BG:  I think he imagined it as a homecoming for the belt! Returning the Universal title back to where it belongs… around the waist of a ‘true’ XWF talent.

JC:  And these crowds have let him know they disagree! They feel betrayed by Ned cashing in to take the Universal title!



Kaye drops his first, before rushing down to the ring, serenaded by blue hues that light up the ramp following his steps. The lights above the stadium darken in their blue color as Ned gets closer to the ring, little bits of ember adorning the X-Tron and ramp, orange breaking up the blue. He leaps over the ropes into the ring before looking down, breathing the moment in, and pointing out at the crowd, ready to fight just with their energy alone. Jumping a bit from the adrenaline, he makes his way to his corner as he prepares for the bell.


JC:  Ned Kaye DID defeat a field of seven other XWF competitors to secure his briefcase, one of those men being Matthias Syn! Do you figure that gives Kaye the edge here tonight?

BG:  Two points against that, Jack. One, this ain’t a scramble like the Leap of Faith match was… It’s one fall to a finish. Second, Matthias Syn, since coming off that lost opportunity, has been in top for, going undefeated!

JC:  Can’t argue with either statement, Brod-Dawg. Either man would be foolish in thinking they dont have to give this one everything they’ve got!

BG:…. Brod-Dawg?



Kaye and Syn meet, center of the ring.

The official raises the Universal Title between them to the crowd! The crowd cheers, ready for their main event!
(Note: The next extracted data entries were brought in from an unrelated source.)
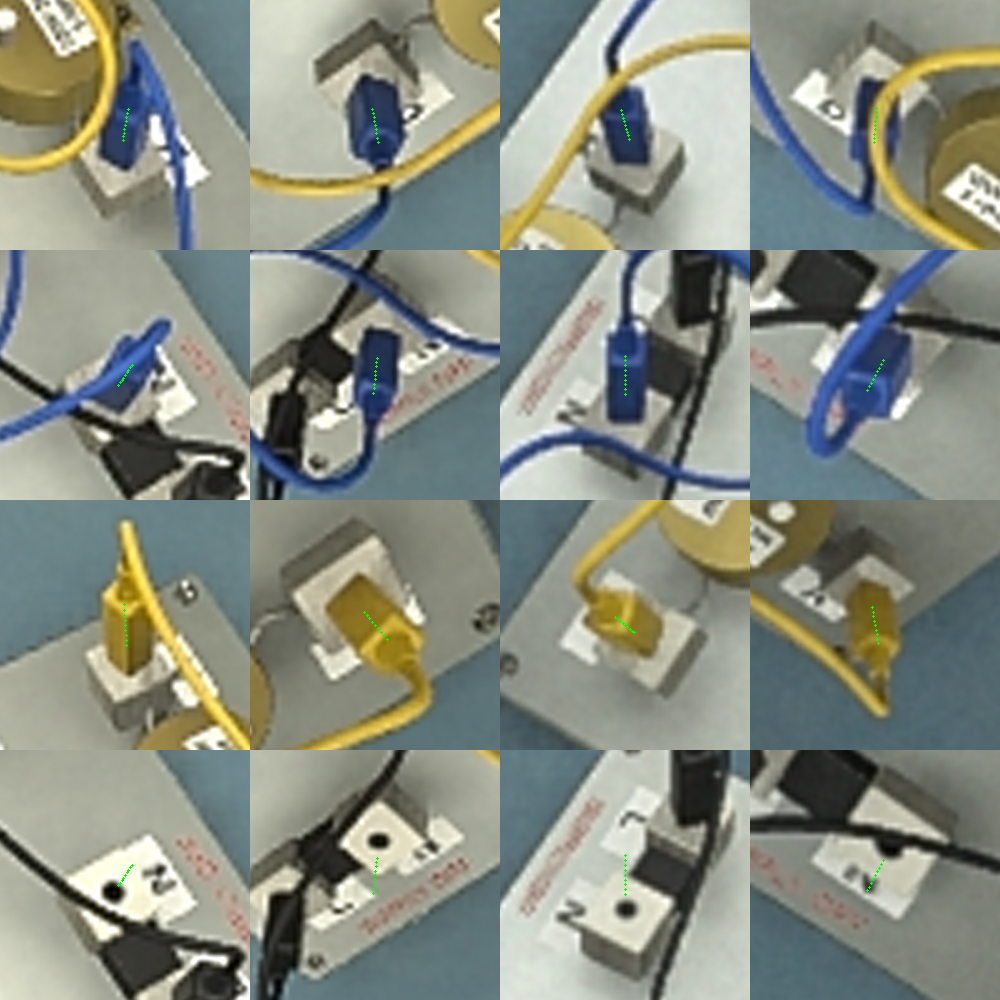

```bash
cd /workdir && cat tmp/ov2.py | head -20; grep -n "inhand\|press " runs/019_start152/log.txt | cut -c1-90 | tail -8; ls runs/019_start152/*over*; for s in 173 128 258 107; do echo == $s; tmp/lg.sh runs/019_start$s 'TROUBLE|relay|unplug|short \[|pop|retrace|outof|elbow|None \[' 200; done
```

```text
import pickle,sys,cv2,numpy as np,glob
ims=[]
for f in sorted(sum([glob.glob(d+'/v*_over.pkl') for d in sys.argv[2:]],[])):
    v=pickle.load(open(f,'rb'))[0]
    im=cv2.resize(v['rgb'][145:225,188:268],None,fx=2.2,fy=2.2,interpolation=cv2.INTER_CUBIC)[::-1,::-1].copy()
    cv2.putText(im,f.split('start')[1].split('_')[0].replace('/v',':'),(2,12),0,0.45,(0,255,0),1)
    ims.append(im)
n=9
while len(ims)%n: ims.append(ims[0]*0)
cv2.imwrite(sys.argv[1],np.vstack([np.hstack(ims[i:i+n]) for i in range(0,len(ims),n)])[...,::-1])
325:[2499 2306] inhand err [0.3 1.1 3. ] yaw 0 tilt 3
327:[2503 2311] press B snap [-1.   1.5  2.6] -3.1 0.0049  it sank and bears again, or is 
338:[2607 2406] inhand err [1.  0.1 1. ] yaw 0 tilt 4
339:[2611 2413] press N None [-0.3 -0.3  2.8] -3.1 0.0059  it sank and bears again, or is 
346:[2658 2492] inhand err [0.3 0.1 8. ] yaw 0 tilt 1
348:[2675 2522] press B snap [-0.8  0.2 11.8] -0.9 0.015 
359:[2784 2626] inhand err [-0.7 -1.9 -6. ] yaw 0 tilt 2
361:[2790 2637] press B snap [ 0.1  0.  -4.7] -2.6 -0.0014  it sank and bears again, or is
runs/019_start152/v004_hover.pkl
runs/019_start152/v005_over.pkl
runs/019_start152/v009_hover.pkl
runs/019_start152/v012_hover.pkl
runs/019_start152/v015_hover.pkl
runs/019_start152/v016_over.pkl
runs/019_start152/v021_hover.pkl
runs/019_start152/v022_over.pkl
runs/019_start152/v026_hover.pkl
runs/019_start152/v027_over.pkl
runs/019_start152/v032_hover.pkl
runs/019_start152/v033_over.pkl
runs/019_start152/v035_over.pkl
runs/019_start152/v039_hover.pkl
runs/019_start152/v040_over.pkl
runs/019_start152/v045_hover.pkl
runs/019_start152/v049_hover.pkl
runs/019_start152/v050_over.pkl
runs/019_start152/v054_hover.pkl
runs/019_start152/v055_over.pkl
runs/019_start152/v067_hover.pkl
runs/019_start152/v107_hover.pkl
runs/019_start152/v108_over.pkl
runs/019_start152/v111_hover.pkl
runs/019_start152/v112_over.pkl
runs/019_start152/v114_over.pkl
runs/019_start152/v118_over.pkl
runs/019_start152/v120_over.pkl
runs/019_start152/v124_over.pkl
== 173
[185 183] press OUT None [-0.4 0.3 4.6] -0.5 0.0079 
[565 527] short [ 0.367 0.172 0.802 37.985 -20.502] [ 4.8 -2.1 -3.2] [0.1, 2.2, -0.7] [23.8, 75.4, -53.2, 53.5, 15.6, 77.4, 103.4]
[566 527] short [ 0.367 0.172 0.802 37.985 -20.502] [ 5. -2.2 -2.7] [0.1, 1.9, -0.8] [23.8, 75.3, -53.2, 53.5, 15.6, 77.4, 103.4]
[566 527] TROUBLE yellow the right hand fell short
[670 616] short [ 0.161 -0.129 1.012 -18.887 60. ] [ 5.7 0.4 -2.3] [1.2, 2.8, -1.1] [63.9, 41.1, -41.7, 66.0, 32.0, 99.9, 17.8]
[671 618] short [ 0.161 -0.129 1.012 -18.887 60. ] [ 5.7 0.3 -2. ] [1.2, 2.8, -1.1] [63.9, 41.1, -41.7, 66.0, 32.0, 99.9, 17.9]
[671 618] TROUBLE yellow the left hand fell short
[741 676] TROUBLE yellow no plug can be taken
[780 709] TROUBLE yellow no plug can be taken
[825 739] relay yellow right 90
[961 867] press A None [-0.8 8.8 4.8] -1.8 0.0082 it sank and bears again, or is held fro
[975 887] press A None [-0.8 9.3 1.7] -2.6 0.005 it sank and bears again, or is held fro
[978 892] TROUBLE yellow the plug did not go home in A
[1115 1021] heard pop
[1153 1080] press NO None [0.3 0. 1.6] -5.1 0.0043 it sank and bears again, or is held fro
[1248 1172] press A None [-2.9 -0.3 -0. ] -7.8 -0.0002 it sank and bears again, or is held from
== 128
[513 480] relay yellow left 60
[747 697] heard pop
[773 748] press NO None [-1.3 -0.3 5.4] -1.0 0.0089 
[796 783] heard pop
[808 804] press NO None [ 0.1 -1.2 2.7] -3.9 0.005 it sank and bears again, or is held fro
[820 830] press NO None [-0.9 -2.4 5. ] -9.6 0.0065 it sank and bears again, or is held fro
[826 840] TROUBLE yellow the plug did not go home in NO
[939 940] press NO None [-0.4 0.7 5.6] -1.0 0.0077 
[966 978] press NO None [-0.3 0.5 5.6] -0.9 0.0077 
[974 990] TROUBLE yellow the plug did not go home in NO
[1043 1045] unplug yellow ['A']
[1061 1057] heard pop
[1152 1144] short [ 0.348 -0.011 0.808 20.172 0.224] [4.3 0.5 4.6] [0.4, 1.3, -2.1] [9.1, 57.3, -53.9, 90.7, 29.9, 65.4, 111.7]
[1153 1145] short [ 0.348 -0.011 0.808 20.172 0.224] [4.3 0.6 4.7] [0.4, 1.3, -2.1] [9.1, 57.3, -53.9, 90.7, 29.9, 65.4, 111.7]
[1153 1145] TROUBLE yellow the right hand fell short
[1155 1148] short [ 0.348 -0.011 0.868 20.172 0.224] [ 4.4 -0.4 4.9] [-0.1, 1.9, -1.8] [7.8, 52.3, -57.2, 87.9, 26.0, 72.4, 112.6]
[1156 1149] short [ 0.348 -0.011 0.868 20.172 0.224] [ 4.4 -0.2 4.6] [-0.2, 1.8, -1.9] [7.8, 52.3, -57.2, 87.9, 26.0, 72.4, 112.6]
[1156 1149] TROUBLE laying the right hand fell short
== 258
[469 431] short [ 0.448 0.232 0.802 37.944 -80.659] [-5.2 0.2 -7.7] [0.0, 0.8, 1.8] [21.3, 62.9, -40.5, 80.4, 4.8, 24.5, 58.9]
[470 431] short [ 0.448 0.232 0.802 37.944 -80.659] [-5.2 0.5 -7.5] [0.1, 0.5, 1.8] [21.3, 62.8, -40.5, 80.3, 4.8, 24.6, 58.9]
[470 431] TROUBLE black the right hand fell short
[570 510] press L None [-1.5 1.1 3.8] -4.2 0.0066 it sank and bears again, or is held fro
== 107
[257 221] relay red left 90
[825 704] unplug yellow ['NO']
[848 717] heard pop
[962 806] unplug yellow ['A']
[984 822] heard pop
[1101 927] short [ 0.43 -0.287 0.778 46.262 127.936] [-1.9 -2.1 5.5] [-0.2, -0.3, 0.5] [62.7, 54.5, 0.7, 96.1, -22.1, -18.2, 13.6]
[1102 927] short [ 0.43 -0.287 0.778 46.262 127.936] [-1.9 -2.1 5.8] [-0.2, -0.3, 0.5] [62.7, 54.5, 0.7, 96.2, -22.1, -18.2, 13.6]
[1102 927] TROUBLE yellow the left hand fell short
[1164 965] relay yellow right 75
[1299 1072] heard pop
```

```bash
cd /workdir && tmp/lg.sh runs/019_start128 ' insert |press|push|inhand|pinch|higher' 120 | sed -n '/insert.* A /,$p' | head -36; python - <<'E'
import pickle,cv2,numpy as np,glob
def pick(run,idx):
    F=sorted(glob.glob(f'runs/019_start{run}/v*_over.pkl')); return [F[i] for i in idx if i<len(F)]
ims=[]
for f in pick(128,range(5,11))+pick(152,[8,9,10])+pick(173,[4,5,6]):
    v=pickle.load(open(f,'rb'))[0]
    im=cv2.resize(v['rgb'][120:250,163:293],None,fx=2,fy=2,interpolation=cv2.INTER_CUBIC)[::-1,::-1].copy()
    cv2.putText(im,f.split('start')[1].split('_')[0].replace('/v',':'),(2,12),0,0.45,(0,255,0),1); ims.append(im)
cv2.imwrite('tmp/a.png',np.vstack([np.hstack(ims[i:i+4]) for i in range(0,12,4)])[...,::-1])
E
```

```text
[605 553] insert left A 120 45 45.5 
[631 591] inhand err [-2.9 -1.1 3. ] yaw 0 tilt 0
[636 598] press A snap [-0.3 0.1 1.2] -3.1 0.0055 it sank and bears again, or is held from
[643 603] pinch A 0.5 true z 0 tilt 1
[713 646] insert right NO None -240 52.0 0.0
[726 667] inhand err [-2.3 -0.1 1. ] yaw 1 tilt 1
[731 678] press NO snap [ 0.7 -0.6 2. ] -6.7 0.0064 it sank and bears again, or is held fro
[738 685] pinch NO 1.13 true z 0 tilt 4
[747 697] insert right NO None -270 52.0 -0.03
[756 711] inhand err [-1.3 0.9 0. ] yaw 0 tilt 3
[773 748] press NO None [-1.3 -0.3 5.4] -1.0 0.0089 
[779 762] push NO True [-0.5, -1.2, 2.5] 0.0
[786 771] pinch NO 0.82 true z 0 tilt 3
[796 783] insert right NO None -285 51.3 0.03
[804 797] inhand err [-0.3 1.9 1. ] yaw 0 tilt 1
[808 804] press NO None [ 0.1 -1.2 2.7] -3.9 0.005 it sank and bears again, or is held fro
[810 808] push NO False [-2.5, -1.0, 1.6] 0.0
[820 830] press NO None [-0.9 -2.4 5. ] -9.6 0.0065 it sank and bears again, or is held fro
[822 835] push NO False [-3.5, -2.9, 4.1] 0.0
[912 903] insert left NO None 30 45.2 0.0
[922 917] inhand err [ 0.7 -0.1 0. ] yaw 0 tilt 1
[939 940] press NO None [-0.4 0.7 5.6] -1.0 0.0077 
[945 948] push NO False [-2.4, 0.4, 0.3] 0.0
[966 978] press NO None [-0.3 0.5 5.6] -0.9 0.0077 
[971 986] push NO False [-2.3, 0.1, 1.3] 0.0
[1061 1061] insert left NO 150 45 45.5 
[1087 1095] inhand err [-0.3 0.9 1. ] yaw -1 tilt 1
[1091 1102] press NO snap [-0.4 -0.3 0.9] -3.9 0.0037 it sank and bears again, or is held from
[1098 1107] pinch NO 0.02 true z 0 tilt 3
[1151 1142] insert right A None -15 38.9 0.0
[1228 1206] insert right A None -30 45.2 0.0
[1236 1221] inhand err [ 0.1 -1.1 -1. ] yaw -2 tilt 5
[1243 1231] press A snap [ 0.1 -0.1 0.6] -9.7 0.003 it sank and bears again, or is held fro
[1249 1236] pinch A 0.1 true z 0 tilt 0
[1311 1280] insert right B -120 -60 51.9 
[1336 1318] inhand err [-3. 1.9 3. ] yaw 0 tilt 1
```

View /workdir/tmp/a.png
As the official raises the Uni, Syn raises his own Revolution title in the air… When the official hands it over the ropes to the timekeeper, Syn tosses his belt into his corner…

The bell rings!





XWF Universal Championship
Ned Kaye ©
- vs -
Matthias Syn
-Traditional Rules-



Kaye circle-steps, ready for a struggle for control in the opening!

…But Syn keeps his feet on the mat… and extends a hand.

The crowd is a mixture of cheers and boos as the Universal champion stares at the olive branch extended by the smiling wild card…


JC: Syn had strong words for Kaye this week, calling him ‘boring’ and a ‘phony’, but he seems keen to show respect to his opponent before the match.

BG: Something about the brotherhood of wrestling, Jack. You can talk shit in your promos, but it ain’t personal once the bell rings.


Ned eyes Syn’s hand skepti-

WHAP! SYN’S HAND WHIPS AND CLIPS THE CHAMP STRAIGHT IN THE EAR!


JC: Sneak attack by Matthias Syn!

BG: …Okay, disregard my earlier statement. This is about to get *very* personal!



Kaye clasps the side of his head, driven back into the ropes! Syn, not keen to leave an advantage unexploited, springs…

INAZUMA LEG LARIAT! Ned’s chest gets WALLOPED, driving him up and over the top rope, onto the floor!


JC: What an opening flurry of dirty tricks and ambushes by Matthias Syn!

BG: But in the court of the XWF Universe, seems like they think Syn’s antics are fair play!


Indeed, the crowd cheers for Syn like a hometown hero, as the Syn City Saint rolls under the bottom rope, by the side of the ring…

Kaye slowly gathers himself up to his feet, bending at the waist… as Syn rounds the corner, leaps off the steel steps…

DOUBLE FOOT STOMP STRAIGHT TO KAYE’S BACK!

Kaye’s knees collapse as he’s crushed onto his front!

Syn cackles, putting his fists together as the crowd screams for him!


JC: I don’t think anyone could have predicted this opening to our main event tonight! Kaye let his guard down for a split-second and ever since then, this match has been ALL Matthias Syn!

BG: How delicious would it be, Jack! If the opportunist briefcase cashed lost his belt because of a surprise attack!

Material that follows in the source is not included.